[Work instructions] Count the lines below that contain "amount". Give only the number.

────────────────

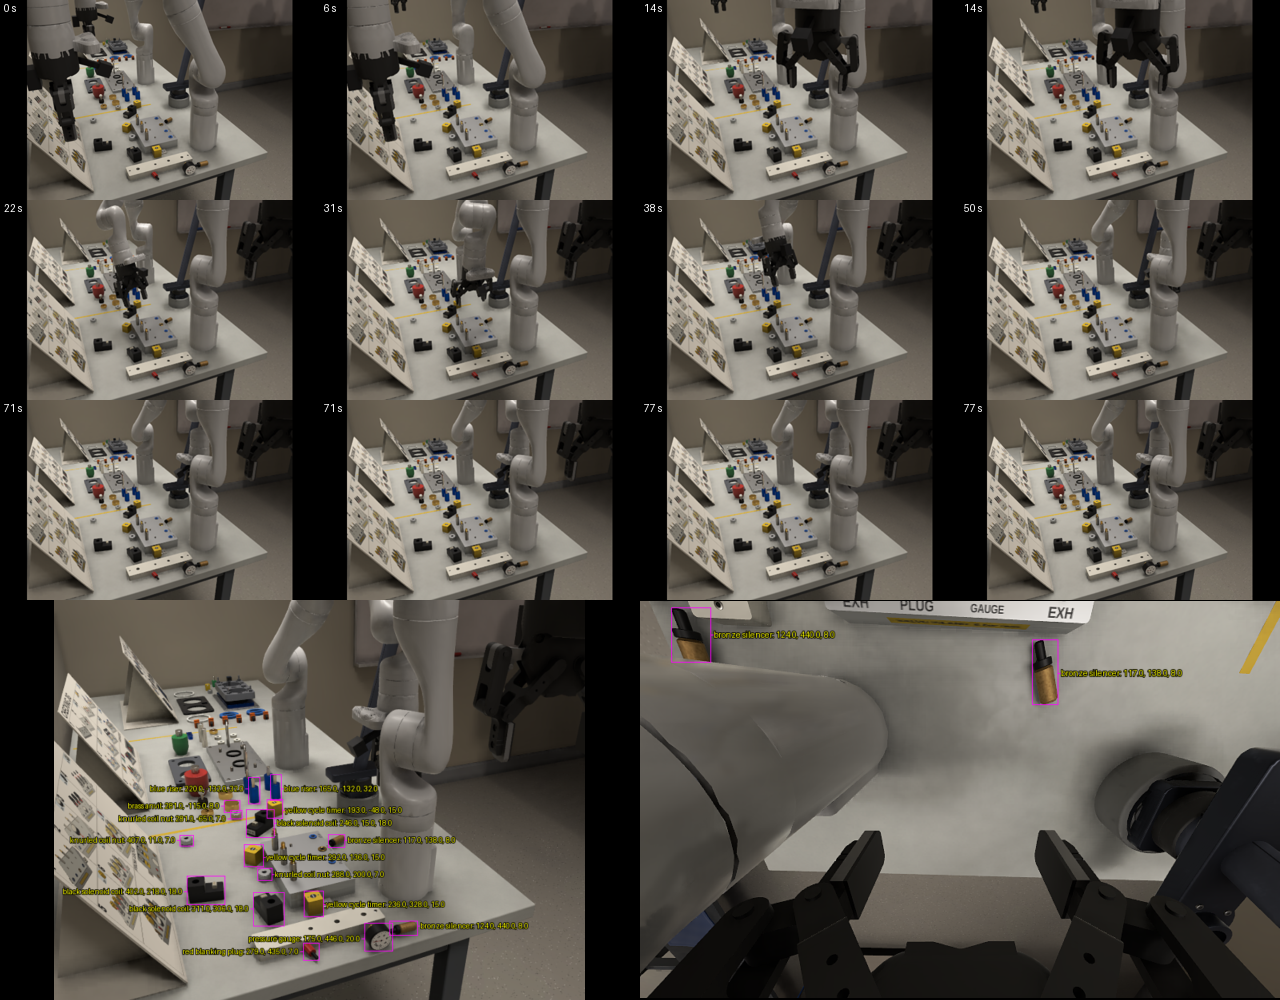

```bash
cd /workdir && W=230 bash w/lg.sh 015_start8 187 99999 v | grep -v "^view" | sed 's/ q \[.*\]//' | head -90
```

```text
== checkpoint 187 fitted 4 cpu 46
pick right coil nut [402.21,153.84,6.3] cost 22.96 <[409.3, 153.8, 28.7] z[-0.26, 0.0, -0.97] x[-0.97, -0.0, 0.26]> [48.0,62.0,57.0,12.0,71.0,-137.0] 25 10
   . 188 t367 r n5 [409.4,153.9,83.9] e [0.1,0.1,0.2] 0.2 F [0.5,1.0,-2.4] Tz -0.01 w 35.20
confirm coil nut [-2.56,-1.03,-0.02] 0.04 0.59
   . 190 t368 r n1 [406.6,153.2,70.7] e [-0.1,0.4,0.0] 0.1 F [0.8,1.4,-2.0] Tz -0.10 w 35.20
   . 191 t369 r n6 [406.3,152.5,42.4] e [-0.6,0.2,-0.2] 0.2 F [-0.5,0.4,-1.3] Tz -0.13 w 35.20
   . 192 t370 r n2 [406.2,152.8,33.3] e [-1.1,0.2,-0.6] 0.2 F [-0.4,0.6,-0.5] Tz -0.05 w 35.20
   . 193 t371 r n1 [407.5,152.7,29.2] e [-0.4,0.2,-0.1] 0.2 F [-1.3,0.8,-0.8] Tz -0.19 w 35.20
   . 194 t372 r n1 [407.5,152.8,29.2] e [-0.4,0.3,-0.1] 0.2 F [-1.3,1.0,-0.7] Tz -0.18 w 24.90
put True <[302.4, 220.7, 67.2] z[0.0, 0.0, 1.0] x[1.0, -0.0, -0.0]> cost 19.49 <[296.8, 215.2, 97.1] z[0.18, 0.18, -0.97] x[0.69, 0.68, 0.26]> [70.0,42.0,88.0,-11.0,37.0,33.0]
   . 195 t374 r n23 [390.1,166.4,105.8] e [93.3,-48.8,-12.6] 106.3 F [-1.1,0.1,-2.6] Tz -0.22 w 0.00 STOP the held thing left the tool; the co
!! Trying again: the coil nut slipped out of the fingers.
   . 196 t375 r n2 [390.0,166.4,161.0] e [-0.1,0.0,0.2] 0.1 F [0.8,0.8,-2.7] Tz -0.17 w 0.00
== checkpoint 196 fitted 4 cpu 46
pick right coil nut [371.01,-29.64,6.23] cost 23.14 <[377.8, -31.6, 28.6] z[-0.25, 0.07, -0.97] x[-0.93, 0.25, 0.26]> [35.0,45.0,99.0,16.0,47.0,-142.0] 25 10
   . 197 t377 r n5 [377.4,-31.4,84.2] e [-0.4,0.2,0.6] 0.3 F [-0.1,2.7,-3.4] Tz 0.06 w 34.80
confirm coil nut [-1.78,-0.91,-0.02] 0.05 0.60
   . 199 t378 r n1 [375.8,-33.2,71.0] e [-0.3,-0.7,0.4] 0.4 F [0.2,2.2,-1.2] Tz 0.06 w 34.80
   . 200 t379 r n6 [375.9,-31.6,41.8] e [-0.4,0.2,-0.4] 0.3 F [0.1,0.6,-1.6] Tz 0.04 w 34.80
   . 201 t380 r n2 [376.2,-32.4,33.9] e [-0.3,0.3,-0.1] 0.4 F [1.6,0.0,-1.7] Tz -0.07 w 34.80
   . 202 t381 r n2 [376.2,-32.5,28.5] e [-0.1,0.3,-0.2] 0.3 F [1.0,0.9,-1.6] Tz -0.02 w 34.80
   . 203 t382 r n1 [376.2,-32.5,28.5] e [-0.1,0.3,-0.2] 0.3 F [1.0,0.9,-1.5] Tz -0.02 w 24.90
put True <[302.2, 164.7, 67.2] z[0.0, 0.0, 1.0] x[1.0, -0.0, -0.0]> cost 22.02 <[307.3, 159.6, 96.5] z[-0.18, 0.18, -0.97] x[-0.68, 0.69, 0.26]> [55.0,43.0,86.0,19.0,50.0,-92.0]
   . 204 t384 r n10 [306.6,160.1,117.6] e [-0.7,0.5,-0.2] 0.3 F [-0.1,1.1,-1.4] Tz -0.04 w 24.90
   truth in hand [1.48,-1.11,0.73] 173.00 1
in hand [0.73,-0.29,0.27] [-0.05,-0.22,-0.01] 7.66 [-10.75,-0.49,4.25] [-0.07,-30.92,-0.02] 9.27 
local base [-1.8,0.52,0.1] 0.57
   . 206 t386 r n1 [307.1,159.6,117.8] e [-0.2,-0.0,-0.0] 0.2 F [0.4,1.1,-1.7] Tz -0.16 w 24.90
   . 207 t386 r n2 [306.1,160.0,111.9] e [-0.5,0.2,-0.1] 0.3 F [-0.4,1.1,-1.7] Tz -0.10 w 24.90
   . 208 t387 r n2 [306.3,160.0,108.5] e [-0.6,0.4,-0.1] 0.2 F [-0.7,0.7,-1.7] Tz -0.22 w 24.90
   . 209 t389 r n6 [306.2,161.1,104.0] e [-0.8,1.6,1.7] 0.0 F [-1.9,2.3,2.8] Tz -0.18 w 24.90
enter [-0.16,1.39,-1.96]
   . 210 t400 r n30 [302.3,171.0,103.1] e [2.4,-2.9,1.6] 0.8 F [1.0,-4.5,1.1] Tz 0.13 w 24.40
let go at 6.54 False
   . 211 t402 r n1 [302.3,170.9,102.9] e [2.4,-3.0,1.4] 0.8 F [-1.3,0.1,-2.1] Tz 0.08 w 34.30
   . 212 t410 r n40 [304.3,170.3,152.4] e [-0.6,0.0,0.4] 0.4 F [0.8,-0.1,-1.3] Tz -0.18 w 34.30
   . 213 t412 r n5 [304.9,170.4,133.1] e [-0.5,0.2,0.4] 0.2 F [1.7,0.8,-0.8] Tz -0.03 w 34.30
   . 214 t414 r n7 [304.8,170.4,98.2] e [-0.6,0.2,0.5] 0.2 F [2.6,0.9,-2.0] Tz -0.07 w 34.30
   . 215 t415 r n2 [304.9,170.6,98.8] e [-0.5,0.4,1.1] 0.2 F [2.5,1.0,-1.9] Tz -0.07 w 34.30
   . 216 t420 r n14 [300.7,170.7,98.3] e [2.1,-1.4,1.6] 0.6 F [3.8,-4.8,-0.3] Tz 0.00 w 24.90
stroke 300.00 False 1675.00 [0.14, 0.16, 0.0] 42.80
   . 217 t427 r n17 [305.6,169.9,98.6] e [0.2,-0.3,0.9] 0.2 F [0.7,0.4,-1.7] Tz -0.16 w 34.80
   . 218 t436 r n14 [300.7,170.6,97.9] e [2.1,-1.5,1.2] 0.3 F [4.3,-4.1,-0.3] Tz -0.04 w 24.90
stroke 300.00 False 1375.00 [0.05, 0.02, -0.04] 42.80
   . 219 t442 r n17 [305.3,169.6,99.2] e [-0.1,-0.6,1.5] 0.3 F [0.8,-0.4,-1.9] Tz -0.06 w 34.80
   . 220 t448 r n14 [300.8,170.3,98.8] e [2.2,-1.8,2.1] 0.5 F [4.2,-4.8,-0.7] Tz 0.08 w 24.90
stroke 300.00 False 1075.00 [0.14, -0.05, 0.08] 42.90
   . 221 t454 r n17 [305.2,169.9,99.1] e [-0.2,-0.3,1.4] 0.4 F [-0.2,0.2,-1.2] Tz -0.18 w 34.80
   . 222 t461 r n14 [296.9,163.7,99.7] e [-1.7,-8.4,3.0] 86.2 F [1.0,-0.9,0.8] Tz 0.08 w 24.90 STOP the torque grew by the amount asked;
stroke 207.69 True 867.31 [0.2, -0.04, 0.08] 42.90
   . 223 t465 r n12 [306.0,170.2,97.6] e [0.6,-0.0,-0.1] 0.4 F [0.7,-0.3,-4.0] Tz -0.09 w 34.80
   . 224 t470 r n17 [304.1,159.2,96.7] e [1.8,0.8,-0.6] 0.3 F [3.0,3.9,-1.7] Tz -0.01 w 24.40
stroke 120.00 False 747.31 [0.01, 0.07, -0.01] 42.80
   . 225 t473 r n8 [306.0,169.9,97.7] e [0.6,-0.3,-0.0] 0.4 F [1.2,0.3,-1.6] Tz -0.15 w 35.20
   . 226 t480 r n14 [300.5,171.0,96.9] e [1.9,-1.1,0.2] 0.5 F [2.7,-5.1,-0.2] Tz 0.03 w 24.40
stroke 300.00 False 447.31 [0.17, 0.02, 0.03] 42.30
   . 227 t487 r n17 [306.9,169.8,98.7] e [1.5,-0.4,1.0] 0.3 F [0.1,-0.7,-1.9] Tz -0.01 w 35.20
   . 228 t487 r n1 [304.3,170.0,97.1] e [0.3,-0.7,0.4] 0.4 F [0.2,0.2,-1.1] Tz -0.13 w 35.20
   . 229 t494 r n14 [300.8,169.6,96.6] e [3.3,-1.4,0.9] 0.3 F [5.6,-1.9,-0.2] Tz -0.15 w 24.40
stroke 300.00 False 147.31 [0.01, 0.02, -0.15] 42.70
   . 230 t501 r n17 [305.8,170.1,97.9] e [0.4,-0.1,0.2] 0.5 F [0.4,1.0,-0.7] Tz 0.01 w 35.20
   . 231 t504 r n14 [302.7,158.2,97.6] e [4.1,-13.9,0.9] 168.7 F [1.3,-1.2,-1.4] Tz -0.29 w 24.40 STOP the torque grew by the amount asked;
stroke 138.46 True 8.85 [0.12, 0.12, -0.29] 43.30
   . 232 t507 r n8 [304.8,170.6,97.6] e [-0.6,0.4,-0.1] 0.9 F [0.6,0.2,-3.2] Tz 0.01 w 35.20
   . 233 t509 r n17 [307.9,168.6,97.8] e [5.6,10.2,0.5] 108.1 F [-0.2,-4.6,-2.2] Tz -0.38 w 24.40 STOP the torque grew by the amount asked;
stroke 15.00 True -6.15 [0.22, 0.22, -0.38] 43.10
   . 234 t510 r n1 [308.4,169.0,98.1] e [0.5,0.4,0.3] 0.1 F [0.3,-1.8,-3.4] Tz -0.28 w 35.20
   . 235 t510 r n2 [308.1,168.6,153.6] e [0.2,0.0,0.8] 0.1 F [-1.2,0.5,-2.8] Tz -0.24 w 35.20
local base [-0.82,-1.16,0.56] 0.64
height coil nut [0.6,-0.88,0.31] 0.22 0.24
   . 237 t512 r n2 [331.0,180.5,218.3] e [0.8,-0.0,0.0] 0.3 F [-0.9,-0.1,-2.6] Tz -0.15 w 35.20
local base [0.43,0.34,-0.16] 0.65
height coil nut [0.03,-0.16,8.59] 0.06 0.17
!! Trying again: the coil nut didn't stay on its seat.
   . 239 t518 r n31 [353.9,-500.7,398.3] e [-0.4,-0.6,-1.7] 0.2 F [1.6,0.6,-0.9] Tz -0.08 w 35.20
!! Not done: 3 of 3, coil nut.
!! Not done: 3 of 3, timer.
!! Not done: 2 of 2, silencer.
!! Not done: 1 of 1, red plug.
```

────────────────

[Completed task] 3